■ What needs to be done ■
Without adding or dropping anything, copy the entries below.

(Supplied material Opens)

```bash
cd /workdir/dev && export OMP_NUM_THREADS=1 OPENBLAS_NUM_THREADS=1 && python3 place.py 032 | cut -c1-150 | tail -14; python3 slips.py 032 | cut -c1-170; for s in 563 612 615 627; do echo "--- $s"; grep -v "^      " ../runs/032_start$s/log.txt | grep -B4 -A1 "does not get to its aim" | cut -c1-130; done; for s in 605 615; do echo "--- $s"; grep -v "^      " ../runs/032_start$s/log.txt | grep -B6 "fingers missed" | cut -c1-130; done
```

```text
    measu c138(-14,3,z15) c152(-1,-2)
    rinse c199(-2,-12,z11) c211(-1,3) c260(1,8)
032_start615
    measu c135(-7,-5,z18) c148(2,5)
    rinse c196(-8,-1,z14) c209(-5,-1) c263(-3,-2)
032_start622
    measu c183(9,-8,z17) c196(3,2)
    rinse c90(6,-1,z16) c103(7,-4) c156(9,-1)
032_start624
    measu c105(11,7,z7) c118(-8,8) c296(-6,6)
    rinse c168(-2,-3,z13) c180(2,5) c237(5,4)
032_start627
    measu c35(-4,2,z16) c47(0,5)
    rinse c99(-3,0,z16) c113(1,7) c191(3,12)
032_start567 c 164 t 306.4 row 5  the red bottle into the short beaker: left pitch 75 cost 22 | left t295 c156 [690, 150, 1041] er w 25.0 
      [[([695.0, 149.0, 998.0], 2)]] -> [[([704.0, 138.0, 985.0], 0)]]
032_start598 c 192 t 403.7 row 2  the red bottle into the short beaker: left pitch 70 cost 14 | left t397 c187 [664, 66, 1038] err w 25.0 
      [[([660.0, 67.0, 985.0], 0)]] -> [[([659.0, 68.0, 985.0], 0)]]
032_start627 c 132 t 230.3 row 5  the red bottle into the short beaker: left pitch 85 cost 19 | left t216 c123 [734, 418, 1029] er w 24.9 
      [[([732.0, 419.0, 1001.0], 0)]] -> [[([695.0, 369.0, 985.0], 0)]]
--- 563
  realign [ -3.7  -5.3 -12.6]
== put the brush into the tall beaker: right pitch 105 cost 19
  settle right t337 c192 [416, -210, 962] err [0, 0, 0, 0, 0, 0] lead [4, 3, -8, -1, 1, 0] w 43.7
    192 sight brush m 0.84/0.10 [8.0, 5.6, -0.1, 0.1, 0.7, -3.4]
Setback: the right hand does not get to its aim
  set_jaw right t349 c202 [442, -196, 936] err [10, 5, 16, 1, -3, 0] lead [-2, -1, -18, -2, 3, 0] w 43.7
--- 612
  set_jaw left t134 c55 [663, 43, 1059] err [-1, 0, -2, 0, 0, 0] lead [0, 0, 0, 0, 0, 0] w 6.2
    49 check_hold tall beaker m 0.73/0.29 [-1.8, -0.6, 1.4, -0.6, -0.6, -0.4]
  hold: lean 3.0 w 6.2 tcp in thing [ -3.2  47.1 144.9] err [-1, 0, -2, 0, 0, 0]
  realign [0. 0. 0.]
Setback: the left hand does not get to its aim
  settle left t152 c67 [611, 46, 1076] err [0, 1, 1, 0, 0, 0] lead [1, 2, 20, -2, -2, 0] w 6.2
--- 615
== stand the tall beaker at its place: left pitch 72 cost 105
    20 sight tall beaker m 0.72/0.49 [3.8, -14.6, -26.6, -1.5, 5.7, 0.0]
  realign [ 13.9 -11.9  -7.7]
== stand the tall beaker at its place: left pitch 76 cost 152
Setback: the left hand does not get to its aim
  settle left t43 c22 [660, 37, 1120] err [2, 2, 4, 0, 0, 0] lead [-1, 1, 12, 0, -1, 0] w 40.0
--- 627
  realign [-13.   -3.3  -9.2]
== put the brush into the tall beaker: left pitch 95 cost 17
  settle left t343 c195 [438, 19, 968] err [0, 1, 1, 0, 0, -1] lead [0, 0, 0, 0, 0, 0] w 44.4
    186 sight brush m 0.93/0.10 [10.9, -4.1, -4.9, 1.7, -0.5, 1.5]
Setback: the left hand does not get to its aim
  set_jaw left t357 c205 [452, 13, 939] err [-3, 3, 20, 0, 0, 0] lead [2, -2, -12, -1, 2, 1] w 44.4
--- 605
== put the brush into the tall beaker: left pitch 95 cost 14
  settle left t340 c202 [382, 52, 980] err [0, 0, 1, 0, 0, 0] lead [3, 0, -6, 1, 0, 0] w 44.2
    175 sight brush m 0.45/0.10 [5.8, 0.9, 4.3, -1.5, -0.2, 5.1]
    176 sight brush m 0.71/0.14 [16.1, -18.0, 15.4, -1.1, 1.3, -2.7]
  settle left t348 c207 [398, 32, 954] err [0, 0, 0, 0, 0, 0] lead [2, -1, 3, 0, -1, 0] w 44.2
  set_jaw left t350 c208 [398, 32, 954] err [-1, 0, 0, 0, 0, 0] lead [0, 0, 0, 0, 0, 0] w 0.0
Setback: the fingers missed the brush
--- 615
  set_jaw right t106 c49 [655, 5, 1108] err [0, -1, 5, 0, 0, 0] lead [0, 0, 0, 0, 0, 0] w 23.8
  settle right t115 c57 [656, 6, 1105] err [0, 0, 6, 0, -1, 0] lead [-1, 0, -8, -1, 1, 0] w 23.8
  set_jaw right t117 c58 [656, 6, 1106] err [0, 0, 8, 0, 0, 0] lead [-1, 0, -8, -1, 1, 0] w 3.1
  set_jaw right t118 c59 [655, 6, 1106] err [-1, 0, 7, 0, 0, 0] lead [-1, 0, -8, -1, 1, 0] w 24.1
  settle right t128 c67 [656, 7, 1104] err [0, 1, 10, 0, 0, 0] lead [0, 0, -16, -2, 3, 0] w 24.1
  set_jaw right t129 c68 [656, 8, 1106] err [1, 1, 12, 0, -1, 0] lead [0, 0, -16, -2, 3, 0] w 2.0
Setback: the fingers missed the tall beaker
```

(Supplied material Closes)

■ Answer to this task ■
```bash
cd /workdir/dev && export OMP_NUM_THREADS=1 OPENBLAS_NUM_THREADS=1 && python3 place.py 032 | cut -c1-150 | tail -14; python3 slips.py 032 | cut -c1-170; for s in 563 612 615 627; do echo "--- $s"; grep -v "^      " ../runs/032_start$s/log.txt | grep -B4 -A1 "does not get to its aim" | cut -c1-130; done; for s in 605 615; do echo "--- $s"; grep -v "^      " ../runs/032_start$s/log.txt | grep -B6 "fingers missed" | cut -c1-130; done
```

```text
    measu c138(-14,3,z15) c152(-1,-2)
    rinse c199(-2,-12,z11) c211(-1,3) c260(1,8)
032_start615
    measu c135(-7,-5,z18) c148(2,5)
    rinse c196(-8,-1,z14) c209(-5,-1) c263(-3,-2)
032_start622
    measu c183(9,-8,z17) c196(3,2)
    rinse c90(6,-1,z16) c103(7,-4) c156(9,-1)
032_start624
    measu c105(11,7,z7) c118(-8,8) c296(-6,6)
    rinse c168(-2,-3,z13) c180(2,5) c237(5,4)
032_start627
    measu c35(-4,2,z16) c47(0,5)
    rinse c99(-3,0,z16) c113(1,7) c191(3,12)
032_start567 c 164 t 306.4 row 5  the red bottle into the short beaker: left pitch 75 cost 22 | left t295 c156 [690, 150, 1041] er w 25.0 
      [[([695.0, 149.0, 998.0], 2)]] -> [[([704.0, 138.0, 985.0], 0)]]
032_start598 c 192 t 403.7 row 2  the red bottle into the short beaker: left pitch 70 cost 14 | left t397 c187 [664, 66, 1038] err w 25.0 
      [[([660.0, 67.0, 985.0], 0)]] -> [[([659.0, 68.0, 985.0], 0)]]
032_start627 c 132 t 230.3 row 5  the red bottle into the short beaker: left pitch 85 cost 19 | left t216 c123 [734, 418, 1029] er w 24.9 
      [[([732.0, 419.0, 1001.0], 0)]] -> [[([695.0, 369.0, 985.0], 0)]]
--- 563
  realign [ -3.7  -5.3 -12.6]
== put the brush into the tall beaker: right pitch 105 cost 19
  settle right t337 c192 [416, -210, 962] err [0, 0, 0, 0, 0, 0] lead [4, 3, -8, -1, 1, 0] w 43.7
    192 sight brush m 0.84/0.10 [8.0, 5.6, -0.1, 0.1, 0.7, -3.4]
Setback: the right hand does not get to its aim
  set_jaw right t349 c202 [442, -196, 936] err [10, 5, 16, 1, -3, 0] lead [-2, -1, -18, -2, 3, 0] w 43.7
--- 612
  set_jaw left t134 c55 [663, 43, 1059] err [-1, 0, -2, 0, 0, 0] lead [0, 0, 0, 0, 0, 0] w 6.2
    49 check_hold tall beaker m 0.73/0.29 [-1.8, -0.6, 1.4, -0.6, -0.6, -0.4]
  hold: lean 3.0 w 6.2 tcp in thing [ -3.2  47.1 144.9] err [-1, 0, -2, 0, 0, 0]
  realign [0. 0. 0.]
Setback: the left hand does not get to its aim
  settle left t152 c67 [611, 46, 1076] err [0, 1, 1, 0, 0, 0] lead [1, 2, 20, -2, -2, 0] w 6.2
--- 615
== stand the tall beaker at its place: left pitch 72 cost 105
    20 sight tall beaker m 0.72/0.49 [3.8, -14.6, -26.6, -1.5, 5.7, 0.0]
  realign [ 13.9 -11.9  -7.7]
== stand the tall beaker at its place: left pitch 76 cost 152
Setback: the left hand does not get to its aim
  settle left t43 c22 [660, 37, 1120] err [2, 2, 4, 0, 0, 0] lead [-1, 1, 12, 0, -1, 0] w 40.0
--- 627
  realign [-13.   -3.3  -9.2]
== put the brush into the tall beaker: left pitch 95 cost 17
  settle left t343 c195 [438, 19, 968] err [0, 1, 1, 0, 0, -1] lead [0, 0, 0, 0, 0, 0] w 44.4
    186 sight brush m 0.93/0.10 [10.9, -4.1, -4.9, 1.7, -0.5, 1.5]
Setback: the left hand does not get to its aim
  set_jaw left t357 c205 [452, 13, 939] err [-3, 3, 20, 0, 0, 0] lead [2, -2, -12, -1, 2, 1] w 44.4
--- 605
== put the brush into the tall beaker: left pitch 95 cost 14
  settle left t340 c202 [382, 52, 980] err [0, 0, 1, 0, 0, 0] lead [3, 0, -6, 1, 0, 0] w 44.2
    175 sight brush m 0.45/0.10 [5.8, 0.9, 4.3, -1.5, -0.2, 5.1]
    176 sight brush m 0.71/0.14 [16.1, -18.0, 15.4, -1.1, 1.3, -2.7]
  settle left t348 c207 [398, 32, 954] err [0, 0, 0, 0, 0, 0] lead [2, -1, 3, 0, -1, 0] w 44.2
  set_jaw left t350 c208 [398, 32, 954] err [-1, 0, 0, 0, 0, 0] lead [0, 0, 0, 0, 0, 0] w 0.0
Setback: the fingers missed the brush
--- 615
  set_jaw right t106 c49 [655, 5, 1108] err [0, -1, 5, 0, 0, 0] lead [0, 0, 0, 0, 0, 0] w 23.8
  settle right t115 c57 [656, 6, 1105] err [0, 0, 6, 0, -1, 0] lead [-1, 0, -8, -1, 1, 0] w 23.8
  set_jaw right t117 c58 [656, 6, 1106] err [0, 0, 8, 0, 0, 0] lead [-1, 0, -8, -1, 1, 0] w 3.1
  set_jaw right t118 c59 [655, 6, 1106] err [-1, 0, 7, 0, 0, 0] lead [-1, 0, -8, -1, 1, 0] w 24.1
  settle right t128 c67 [656, 7, 1104] err [0, 1, 10, 0, 0, 0] lead [0, 0, -16, -2, 3, 0] w 24.1
  set_jaw right t129 c68 [656, 8, 1106] err [1, 1, 12, 0, -1, 0] lead [0, 0, -16, -2, 3, 0] w 2.0
Setback: the fingers missed the tall beaker
```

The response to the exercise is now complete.